Rayleigh Distribution FAQ
What is the scale parameter σ in the Rayleigh distribution?
σ is the sole parameter of the Rayleigh distribution. It equals the mode (the most probable value) of the distribution. A larger σ shifts the entire distribution to the right and increases its spread. In wireless communications σ is estimated from received-signal power measurements; in oceanography it is fitted to historical wave-height records.
How is the Rayleigh distribution related to the normal distribution?
If X and Y are independent zero-mean normal random variables each with variance σ², then the magnitude R = √(X² + Y²) follows a Rayleigh distribution with parameter σ. This is why the distribution arises naturally whenever you are interested in the 2D distance from the origin of a random point whose x- and y-coordinates are independent Gaussian noise.

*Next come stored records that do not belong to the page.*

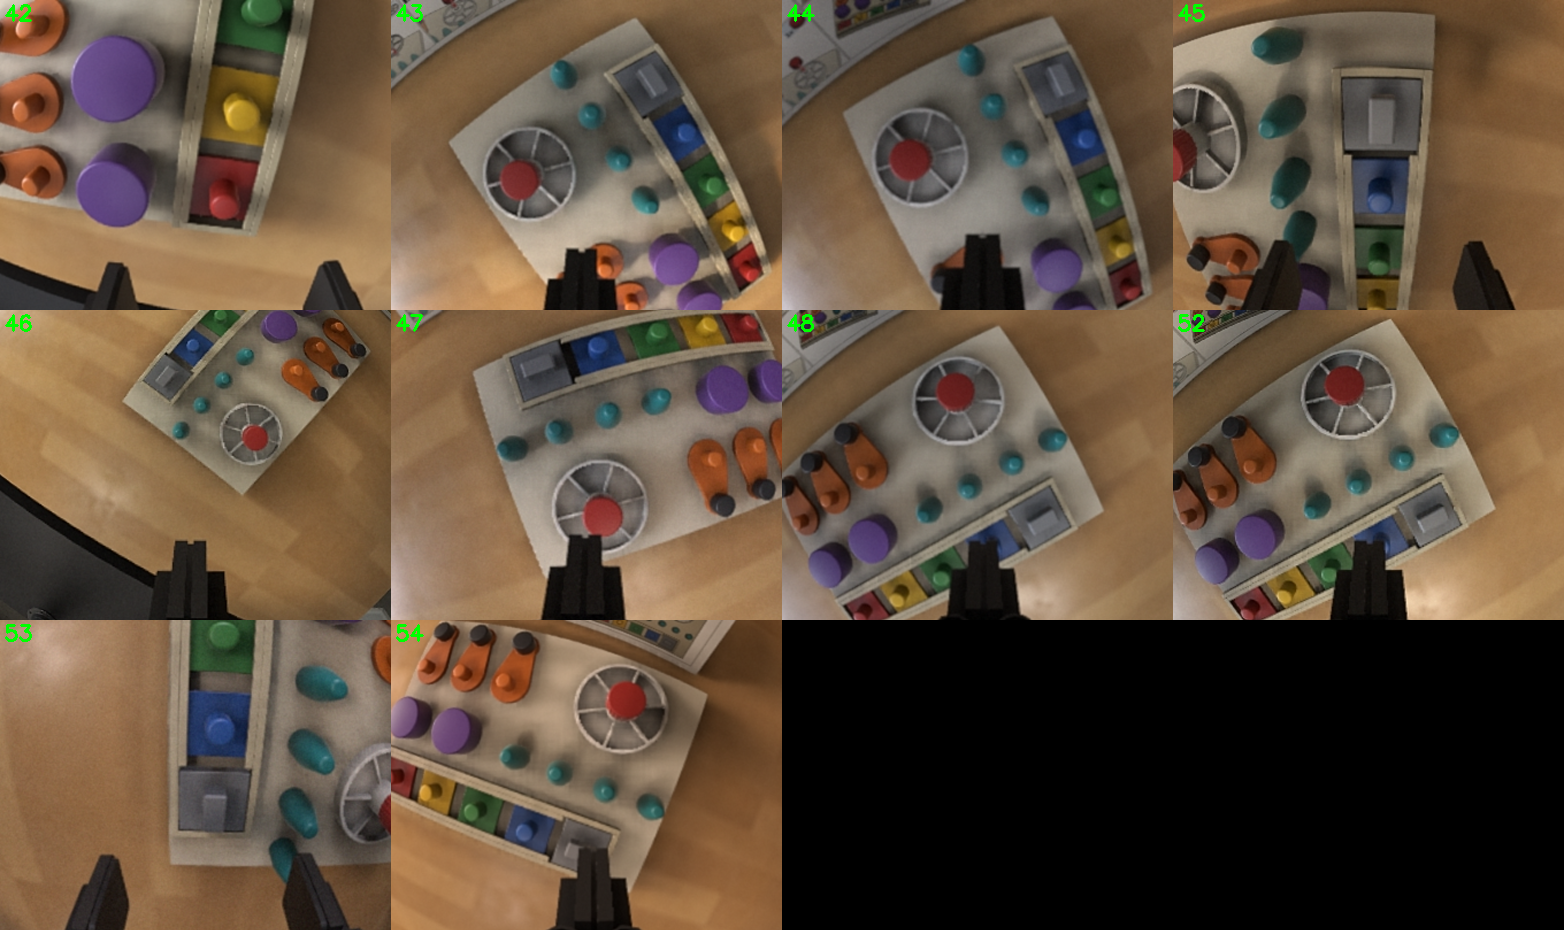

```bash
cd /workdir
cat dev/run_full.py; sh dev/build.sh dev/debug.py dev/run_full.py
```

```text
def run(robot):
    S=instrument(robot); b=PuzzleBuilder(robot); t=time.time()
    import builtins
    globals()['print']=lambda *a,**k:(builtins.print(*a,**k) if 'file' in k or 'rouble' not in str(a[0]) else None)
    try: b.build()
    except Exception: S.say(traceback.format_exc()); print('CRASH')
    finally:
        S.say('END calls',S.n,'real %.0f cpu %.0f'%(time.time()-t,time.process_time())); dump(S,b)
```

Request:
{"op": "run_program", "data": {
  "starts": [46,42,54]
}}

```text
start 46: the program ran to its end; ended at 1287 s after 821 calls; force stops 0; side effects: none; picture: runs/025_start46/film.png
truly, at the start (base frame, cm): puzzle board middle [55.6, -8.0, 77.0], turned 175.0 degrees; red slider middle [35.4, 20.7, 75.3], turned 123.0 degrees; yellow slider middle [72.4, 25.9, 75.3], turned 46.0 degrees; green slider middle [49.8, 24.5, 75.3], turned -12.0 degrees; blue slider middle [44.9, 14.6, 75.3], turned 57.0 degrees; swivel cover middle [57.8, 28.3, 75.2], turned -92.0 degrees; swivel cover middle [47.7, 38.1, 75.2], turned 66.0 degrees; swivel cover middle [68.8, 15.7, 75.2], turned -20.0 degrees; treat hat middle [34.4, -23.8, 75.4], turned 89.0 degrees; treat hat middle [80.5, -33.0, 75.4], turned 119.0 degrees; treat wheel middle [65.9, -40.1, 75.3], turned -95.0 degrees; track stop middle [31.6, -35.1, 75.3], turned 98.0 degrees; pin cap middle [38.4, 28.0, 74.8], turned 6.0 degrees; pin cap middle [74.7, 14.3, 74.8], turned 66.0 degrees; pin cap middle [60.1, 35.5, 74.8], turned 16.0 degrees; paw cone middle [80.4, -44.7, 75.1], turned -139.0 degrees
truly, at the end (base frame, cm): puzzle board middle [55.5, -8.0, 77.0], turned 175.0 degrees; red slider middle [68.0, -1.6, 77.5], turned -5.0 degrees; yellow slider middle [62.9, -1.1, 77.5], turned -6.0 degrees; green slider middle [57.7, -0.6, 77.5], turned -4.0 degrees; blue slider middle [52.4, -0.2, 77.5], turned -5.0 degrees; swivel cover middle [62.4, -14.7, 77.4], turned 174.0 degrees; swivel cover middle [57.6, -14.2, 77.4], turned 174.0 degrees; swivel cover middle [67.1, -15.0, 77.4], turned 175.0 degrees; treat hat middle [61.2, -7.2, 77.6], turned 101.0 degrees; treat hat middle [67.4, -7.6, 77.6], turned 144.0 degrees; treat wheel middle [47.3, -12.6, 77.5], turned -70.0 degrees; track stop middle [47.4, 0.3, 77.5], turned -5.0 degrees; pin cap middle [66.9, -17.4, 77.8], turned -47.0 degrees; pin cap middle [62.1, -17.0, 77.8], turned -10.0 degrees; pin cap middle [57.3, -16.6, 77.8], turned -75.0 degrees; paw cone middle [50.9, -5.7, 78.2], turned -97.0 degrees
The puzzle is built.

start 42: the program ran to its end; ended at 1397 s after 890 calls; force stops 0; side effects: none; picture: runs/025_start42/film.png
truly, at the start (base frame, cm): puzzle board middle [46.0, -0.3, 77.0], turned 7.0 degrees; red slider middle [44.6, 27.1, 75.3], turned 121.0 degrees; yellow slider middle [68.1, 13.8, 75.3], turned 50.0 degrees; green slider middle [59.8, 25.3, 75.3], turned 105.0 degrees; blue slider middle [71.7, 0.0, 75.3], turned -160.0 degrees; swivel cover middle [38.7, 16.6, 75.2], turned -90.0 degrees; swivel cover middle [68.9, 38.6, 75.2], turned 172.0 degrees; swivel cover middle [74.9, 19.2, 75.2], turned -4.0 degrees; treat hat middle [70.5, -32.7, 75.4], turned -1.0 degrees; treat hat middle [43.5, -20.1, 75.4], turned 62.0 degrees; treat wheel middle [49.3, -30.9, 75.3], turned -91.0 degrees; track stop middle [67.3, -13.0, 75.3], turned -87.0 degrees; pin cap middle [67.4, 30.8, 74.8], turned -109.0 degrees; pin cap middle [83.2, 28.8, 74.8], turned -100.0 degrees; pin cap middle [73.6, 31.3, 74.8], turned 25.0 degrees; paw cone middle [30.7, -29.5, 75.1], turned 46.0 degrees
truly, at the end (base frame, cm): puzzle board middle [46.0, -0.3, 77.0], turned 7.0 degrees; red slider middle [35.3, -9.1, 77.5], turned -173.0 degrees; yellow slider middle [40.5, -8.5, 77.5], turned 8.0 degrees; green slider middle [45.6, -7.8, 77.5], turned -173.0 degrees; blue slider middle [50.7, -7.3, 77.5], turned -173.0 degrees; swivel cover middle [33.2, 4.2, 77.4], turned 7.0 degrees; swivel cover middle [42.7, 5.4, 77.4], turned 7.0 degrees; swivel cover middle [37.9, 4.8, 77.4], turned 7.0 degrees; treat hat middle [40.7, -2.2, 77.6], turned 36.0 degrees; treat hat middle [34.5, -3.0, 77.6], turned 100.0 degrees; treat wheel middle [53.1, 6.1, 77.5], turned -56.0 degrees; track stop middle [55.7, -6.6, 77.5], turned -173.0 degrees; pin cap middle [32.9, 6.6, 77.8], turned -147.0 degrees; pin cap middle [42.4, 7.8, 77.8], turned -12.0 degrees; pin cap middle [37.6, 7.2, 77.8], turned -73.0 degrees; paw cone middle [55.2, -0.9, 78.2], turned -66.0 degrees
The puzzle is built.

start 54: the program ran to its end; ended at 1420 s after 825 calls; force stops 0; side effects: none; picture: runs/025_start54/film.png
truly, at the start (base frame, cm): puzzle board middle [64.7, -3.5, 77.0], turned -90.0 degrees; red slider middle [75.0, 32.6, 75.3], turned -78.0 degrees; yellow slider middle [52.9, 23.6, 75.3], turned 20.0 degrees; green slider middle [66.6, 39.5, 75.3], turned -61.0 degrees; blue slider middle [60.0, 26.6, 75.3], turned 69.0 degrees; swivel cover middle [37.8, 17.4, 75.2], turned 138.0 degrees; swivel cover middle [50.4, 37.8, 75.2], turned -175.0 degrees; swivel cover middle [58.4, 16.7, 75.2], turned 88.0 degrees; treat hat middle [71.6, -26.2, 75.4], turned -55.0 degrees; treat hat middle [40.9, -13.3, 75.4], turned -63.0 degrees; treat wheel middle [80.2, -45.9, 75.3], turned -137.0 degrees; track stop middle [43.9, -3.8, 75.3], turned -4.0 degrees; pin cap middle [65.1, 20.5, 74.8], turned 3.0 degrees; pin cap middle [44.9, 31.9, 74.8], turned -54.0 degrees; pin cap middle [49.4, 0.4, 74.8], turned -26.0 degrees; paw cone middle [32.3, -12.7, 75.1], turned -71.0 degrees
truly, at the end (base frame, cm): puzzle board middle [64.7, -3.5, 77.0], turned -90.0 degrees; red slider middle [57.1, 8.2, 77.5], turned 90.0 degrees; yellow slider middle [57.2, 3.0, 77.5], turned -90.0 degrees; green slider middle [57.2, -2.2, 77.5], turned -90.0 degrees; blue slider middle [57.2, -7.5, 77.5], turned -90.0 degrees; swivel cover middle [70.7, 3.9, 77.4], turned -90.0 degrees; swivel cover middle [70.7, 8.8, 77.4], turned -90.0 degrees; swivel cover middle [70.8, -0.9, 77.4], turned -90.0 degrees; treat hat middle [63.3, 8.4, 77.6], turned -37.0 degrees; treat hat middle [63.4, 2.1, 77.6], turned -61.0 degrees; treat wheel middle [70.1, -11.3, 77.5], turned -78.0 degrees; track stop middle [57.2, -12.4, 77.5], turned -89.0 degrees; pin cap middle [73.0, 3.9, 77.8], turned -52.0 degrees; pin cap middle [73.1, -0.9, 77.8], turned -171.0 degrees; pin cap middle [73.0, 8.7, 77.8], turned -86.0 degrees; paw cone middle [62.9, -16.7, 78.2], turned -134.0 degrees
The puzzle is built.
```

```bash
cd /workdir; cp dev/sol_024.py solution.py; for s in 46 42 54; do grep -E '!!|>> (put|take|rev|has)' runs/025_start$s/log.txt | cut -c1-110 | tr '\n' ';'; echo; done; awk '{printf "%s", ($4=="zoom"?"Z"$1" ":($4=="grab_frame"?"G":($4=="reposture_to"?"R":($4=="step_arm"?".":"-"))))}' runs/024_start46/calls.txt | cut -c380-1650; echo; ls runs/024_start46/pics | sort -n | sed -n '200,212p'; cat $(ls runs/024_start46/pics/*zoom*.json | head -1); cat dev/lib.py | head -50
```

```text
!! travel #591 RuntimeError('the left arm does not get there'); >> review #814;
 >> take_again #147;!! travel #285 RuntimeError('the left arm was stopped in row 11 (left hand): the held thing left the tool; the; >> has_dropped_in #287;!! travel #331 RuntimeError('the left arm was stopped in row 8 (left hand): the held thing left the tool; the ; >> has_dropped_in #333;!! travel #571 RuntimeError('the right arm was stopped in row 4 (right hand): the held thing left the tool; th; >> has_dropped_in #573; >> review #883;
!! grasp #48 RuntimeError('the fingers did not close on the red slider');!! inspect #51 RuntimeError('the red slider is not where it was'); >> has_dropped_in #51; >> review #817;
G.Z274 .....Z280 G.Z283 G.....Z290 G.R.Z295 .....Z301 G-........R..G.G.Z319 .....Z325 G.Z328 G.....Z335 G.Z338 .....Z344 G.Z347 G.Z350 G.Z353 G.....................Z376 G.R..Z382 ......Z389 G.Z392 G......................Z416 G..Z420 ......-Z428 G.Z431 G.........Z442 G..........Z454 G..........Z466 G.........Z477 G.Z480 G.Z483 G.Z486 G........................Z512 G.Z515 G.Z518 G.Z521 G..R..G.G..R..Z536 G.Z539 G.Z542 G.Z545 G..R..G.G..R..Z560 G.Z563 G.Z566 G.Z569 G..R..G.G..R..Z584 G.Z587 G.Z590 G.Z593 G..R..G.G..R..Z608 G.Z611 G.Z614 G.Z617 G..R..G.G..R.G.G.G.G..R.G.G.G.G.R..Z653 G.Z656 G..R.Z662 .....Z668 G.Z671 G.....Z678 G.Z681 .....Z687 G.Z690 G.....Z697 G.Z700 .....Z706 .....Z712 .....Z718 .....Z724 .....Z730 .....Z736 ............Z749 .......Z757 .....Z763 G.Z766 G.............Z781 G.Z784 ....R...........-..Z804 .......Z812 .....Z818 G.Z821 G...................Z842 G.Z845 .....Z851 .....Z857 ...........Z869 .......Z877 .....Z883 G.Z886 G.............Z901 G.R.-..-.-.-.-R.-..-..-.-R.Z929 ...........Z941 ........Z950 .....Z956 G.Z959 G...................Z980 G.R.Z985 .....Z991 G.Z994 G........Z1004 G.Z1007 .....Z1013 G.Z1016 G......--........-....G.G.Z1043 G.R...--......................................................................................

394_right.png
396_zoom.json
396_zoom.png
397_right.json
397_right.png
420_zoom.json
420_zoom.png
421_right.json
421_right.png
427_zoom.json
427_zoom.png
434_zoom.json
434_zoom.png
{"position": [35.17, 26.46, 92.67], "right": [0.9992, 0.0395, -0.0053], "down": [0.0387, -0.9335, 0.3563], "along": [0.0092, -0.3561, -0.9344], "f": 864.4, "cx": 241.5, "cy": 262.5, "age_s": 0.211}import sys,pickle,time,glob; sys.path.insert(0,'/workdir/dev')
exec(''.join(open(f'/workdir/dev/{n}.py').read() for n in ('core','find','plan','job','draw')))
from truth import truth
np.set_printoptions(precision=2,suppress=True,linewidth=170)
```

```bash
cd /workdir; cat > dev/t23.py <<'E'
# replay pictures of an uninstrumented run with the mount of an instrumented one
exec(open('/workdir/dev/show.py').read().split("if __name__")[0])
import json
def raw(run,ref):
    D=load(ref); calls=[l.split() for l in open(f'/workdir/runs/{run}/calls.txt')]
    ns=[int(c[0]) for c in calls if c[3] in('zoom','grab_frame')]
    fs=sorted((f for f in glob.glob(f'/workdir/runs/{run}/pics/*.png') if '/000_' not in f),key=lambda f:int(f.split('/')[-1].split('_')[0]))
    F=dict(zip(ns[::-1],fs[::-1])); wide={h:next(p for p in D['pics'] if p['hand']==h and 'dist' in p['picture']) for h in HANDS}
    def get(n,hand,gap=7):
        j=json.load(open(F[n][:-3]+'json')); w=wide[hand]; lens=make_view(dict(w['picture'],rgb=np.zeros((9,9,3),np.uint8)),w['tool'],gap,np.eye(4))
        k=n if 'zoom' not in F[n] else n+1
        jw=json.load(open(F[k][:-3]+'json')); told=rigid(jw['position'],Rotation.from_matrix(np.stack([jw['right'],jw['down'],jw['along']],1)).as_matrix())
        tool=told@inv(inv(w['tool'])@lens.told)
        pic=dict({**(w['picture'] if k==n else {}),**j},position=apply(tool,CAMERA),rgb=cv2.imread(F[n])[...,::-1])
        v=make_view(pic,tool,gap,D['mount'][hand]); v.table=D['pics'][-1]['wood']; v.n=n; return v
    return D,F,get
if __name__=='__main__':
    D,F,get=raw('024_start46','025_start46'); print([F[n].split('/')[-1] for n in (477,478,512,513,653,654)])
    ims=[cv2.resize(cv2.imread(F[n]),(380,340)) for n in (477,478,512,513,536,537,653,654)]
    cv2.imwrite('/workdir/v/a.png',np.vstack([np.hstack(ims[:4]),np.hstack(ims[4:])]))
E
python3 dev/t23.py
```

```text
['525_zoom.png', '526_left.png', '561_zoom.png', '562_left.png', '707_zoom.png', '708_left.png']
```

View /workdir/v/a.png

What is the difference between the PDF and the CDF?
The PDF f(x) gives the probability density at a specific point — it describes how likely values near x are relative to other values. The CDF F(x) = P(X ≤ x) is the integral of the PDF from 0 to x and gives the probability that an observation falls at or below x. For the Rayleigh distribution, F(x) = 1 − exp(−x²/(2σ²)).
Why is the mean larger than the mode for the Rayleigh distribution?
The Rayleigh distribution is right-skewed: there is a long tail of high values that pulls the mean above the peak. The mean is σ√(π/2) ≈ 1.253σ while the mode is simply σ. The median σ√(2 ln 2) ≈ 1.177σ sits between them, as is typical for right-skewed distributions.
Can the Rayleigh distribution model wind speeds accurately?
The Rayleigh distribution is often used as a simplified model for wind speed in wind-energy assessments. It is a special case of the more general Weibull distribution with shape parameter k = 2. For sites where the wind-speed distribution is approximately symmetric around its peak, the Rayleigh model works well; otherwise, fitting a full Weibull distribution with its two parameters is preferred.
What is the complementary CDF (CCDF) and when do I use it?
The CCDF (or survival function) is 1 − F(x) = exp(−x²/(2σ²)) and gives the probability that an observation exceeds x. Engineers use it to compute outage probabilities (probability that signal strength drops below a threshold), exceedance probabilities in hydrology (probability that a flood level is exceeded), and survival fractions in reliability (fraction of components still working at time x).